Question

Let f,g : R → R be functions defined by*
$f(x) = \begin{cases} [x], & x < 0 \\\ |1 - x|, & x \geq 0 \end{cases}$
and $g(x) = \begin{cases} e^x - x, & x < 0 \\\ {(x - 1)^2 - 1}, & x \geq 0 \end{cases}$
Where [x] denotes the greatest integer less than or equal to x.
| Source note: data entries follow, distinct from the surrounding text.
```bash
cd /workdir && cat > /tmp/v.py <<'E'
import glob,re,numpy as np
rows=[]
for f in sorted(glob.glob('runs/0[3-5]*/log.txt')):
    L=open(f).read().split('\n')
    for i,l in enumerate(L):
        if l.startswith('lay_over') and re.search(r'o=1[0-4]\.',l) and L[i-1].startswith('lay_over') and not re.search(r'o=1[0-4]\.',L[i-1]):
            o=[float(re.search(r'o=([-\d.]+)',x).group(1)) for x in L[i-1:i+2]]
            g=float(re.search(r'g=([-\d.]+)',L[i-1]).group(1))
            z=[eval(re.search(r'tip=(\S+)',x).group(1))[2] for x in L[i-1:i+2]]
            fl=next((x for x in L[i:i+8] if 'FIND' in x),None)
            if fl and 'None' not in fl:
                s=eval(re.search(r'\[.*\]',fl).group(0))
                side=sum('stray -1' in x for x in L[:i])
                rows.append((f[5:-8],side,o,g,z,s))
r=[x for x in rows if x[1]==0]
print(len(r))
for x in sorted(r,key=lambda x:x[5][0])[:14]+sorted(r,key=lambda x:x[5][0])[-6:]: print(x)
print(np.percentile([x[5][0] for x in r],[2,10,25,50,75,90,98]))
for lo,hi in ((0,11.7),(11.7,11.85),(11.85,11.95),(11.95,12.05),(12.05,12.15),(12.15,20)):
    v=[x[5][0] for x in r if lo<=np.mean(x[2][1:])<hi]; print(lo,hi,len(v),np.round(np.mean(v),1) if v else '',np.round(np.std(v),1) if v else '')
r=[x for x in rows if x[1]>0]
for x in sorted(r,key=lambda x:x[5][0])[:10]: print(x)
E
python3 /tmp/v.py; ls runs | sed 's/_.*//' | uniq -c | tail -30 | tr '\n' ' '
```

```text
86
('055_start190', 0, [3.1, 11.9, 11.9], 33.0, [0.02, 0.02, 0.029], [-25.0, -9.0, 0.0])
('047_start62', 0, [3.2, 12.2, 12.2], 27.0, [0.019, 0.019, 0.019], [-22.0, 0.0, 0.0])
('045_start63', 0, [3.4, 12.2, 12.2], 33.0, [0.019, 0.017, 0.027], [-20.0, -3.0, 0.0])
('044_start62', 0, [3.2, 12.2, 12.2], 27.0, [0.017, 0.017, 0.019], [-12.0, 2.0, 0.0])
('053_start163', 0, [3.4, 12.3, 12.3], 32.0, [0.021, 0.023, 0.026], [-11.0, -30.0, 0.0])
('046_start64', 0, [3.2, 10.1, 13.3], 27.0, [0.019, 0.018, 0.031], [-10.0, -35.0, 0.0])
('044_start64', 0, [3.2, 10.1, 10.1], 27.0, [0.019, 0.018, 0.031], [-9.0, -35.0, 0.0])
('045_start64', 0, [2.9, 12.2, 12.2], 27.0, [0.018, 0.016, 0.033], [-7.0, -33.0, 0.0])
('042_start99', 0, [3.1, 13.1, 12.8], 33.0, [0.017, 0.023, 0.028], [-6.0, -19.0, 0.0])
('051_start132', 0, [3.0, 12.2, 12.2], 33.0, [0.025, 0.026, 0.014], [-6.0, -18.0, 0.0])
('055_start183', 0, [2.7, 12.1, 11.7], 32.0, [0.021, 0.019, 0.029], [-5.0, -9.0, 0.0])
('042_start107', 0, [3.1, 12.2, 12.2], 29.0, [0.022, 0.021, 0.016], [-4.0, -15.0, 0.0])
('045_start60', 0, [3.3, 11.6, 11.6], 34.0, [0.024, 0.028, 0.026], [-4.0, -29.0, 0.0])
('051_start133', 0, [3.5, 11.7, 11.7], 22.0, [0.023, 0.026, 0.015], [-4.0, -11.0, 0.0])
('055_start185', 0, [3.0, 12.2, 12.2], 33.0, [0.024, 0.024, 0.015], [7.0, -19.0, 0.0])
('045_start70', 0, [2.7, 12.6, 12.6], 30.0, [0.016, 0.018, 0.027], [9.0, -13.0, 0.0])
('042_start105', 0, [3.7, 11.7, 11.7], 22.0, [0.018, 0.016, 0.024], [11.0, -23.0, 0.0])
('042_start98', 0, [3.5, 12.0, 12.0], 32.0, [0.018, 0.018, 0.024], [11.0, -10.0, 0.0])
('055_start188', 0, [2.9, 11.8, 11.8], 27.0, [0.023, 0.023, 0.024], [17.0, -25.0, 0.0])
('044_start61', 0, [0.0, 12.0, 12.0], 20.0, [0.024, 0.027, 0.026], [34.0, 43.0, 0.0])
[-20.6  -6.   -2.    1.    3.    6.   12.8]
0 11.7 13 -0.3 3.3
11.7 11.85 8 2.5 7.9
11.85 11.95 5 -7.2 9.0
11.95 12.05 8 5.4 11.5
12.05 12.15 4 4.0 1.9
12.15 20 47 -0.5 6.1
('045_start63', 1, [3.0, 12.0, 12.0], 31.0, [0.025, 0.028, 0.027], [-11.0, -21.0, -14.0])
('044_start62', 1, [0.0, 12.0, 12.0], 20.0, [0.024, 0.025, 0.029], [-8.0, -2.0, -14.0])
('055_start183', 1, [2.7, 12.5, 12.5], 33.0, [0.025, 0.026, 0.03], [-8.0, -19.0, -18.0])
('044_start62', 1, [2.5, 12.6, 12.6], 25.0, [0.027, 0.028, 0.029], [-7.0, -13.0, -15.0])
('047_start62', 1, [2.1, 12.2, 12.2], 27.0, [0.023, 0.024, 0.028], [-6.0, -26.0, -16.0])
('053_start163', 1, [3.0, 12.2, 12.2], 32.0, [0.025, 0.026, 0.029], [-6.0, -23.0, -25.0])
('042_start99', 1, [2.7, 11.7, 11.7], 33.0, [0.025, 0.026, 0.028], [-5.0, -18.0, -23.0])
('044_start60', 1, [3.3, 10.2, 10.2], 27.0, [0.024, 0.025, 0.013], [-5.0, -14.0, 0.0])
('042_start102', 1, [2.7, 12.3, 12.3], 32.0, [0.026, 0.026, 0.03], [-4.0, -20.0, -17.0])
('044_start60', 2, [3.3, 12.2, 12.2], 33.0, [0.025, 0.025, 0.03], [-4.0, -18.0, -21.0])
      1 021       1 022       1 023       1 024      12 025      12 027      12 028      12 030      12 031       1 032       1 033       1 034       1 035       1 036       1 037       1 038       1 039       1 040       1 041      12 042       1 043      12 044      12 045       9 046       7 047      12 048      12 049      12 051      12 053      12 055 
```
Then, the function fog is discontinuous at exactly:

• A. one point
• B. two points
• C. three points
• D. four points

Answer 1

Answer: (B)

two points

Answer 2

The correct answer is (B) : two points
$f(x) = \begin{cases} [x], & x < 0 \\\ |1 - x|, & x \geq 0 \end{cases}$ and $g(x) = \begin{cases} e^x - x, & x < 0 \\\ {(x - 1)^2 - 1}, & x \geq 0 \end{cases}$
$(fog)(x) = \begin{cases} [g(x)], & g(x) < 0 \\\ 1 - g(x), & g(x) \geq 0 \end{cases}$

Fig. Graph

$h(x) = \begin{cases} |1 + x - e^x|, & x < 0 \\\ 1, & x = 0 \\\ (x - 1)^2 - 1, & 0 < x < 2 \\\ |2 - (x - 1)^2|, & x \geq 2 \end{cases}$
So, x = 0, 2 are the two points where fog is discontinuous.